New York City To Allow Noncitizens To Vote In Local Elections

More than 800,000 noncitizens and “Dreamers” could vote in New York City municipal elections as early as next year, after Mayor Eric Adams allowed legislation to become law on Sunday.

In December, city legislators passed a measure to allow about 800,000 “green card” holders (permanent US residents) and so-called “dreamers” (children granted temporary US residency after being brought to the country undocumented as children) to vote in municipal elections.

“I believe that New Yorkers should have a say in their government, which is why I have and will continue to support this important legislation,” Adams said in a statement Saturday.

“While I initially had some concerns about one aspect of the bill, I had a productive dialogue with my colleagues in government that put those concerns at ease. I believe allowing the legislation to be enacted is by far the best choice, and look forward to bringing millions more into the democratic process,” Adams continued.

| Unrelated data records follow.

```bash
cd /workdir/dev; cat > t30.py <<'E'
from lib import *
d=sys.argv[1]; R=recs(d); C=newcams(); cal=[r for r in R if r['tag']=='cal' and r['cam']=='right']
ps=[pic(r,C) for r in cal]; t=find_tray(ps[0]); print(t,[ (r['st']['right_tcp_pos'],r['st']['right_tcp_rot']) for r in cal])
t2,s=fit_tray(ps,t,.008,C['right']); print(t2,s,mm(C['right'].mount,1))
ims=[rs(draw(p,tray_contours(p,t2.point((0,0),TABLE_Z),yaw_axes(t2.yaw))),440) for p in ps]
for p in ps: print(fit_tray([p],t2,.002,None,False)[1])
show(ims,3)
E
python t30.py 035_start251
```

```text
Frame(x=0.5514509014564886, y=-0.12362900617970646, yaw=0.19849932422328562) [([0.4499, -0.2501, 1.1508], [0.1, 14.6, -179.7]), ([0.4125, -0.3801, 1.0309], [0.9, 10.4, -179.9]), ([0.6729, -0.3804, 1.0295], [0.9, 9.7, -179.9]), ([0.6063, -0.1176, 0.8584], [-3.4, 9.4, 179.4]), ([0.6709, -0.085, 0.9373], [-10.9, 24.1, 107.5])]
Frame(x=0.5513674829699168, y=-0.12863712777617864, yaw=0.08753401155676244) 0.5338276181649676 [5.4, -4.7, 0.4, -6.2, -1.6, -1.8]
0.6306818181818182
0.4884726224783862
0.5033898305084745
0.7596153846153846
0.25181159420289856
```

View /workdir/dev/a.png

Unless a judge halts its implementation, New York is the first major US city to grant widespread municipal voting rights to non-citizens.

More than a dozen communities across the US allow non-citizens to vote in local elections, including 11 towns in Maryland and two in Vermont. Non-citizens cannot vote for president or Congress, or in state elections.

The legislation gives city residents the ability to have more control in the local decisions that directly affect their lives, advocates say.

Meanwhile, last year, Alabama, Colorado, and Florida adopted rules that prevent any attempts to pass similar legislation in cities in their states.

The legislation directs the Board of Elections to draw up an implementation plan by July, including voter registration rules and provisions that would create separate ballots for municipal races to prevent non-citizens from casting ballots in federal and state contests.

Non-citizens would not be allowed to vote until elections in 2023.